13. A ML não contém qualquer definição de «comerciante». Entende‑se por «actividade profissional», nos termos do capítulo 4, § 1, da ML, uma actividade que constitua uma actividade económica, desde que a remuneração das operações exercidas no âmbito dessa actividade tenha sido superior, no ano de tributação, a 30 000 SEK. Resulta do capítulo 13, § 1, da lei relativa ao imposto sobre o rendimento [inkomstskattelagen (1999:1229)] que se entende por actividade económica uma actividade lucrativa exercida a título profissional e de modo independente.
II – Matéria de facto, tramitação processual e questão prejudicial submetida
14. O processo principal respeita a uma fundação constituída com base em contratos colectivos, a Kollektivavtalsstiftelsen TRR Trygghetsrådet [a seguir «TRR»], criada em 1994 pela então Svenska Arbetsgivareföreningen (actualmente Svenskt Näringsliv) [Confederação Patronal] e pela Privattjänstemannakartellen [Federação dos Sindicatos dos Trabalhadores do sector privado].

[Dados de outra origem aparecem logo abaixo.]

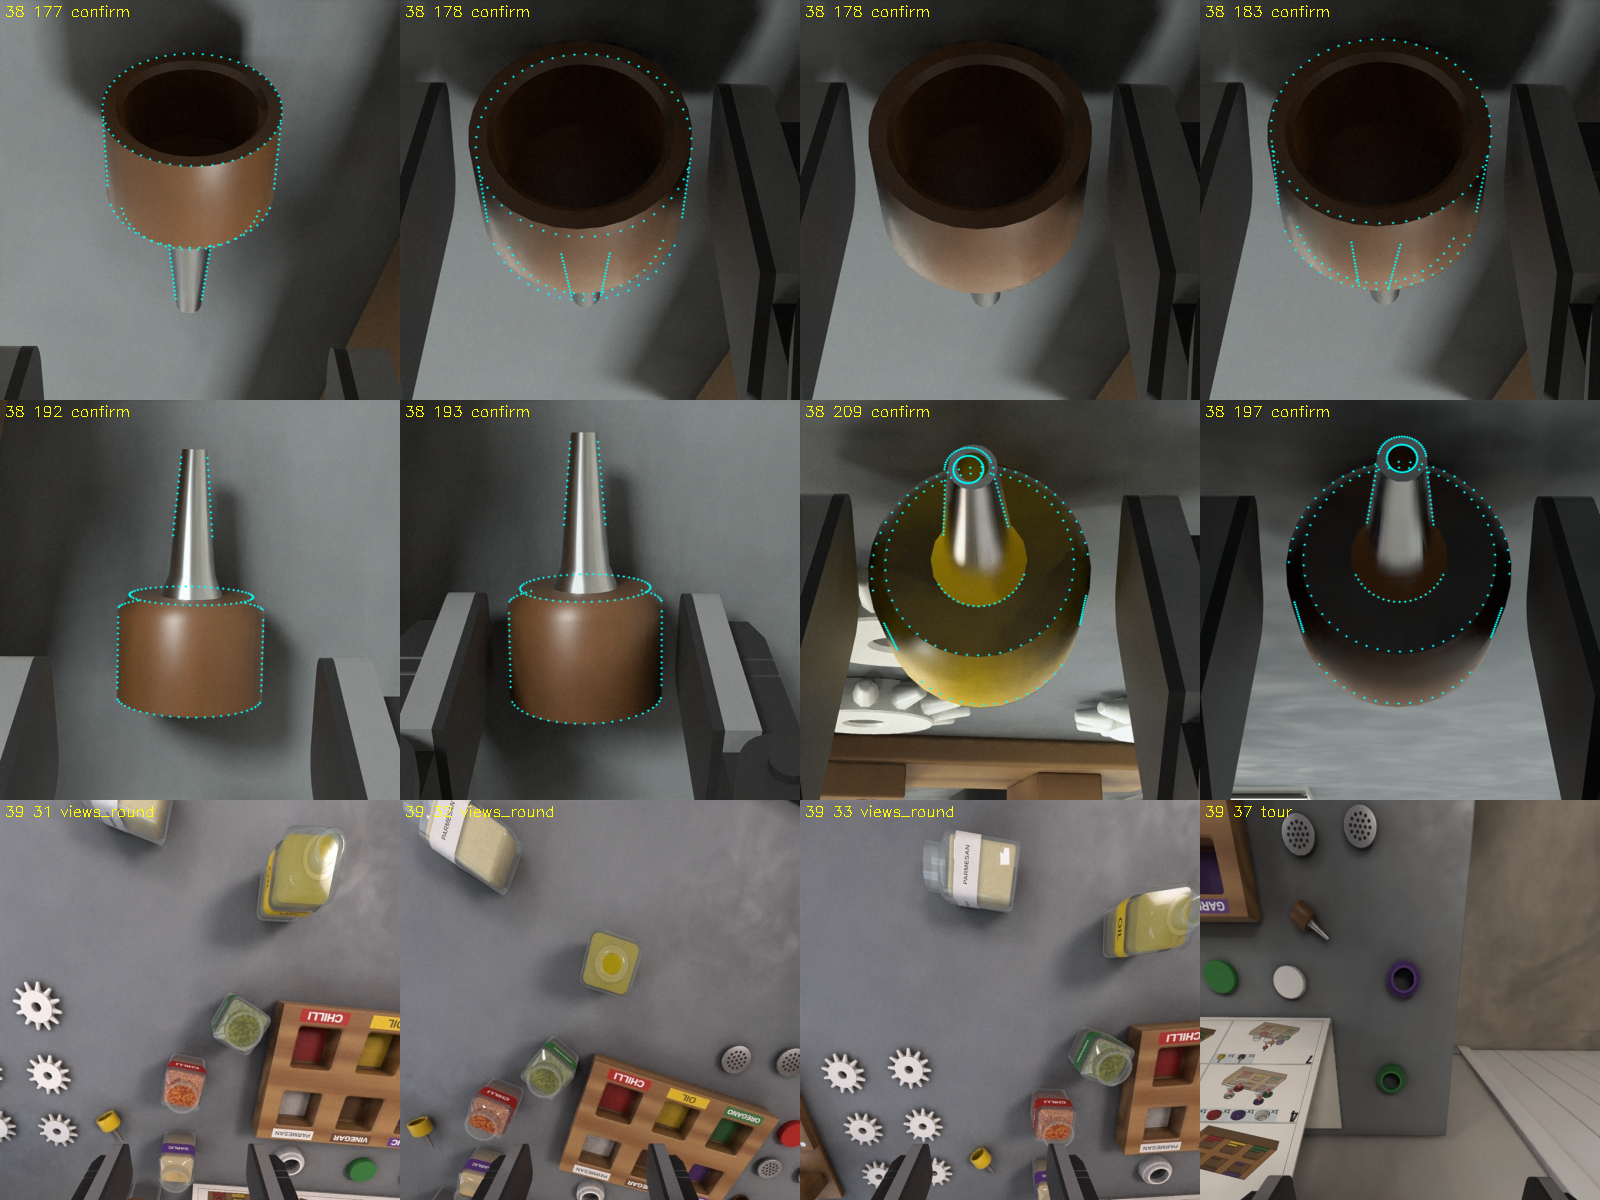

15. O objecto da TRR é, nos termos dos seus estatutos, por um lado, o pagamento de indemnizações por despedimento e a promoção de medidas destinadas a facilitar o acesso a um novo emprego de trabalhadores que, por razões específicas, sejam despedidos ou corram o risco de o ser, e, por outro lado, o aconselhamento e a assistência a empresas durante ou perante situações de excesso de pessoal, bem como a promoção do desenvolvimento das empresas no que respeita aos recursos humanos. As condições detalhadas da actividade da TRR são regidas por um acordo que vigora entre a Svenskt Näringsliv e o Privattjänstemannakartellen, o Omställningsavtalet [Acordo de reconversão].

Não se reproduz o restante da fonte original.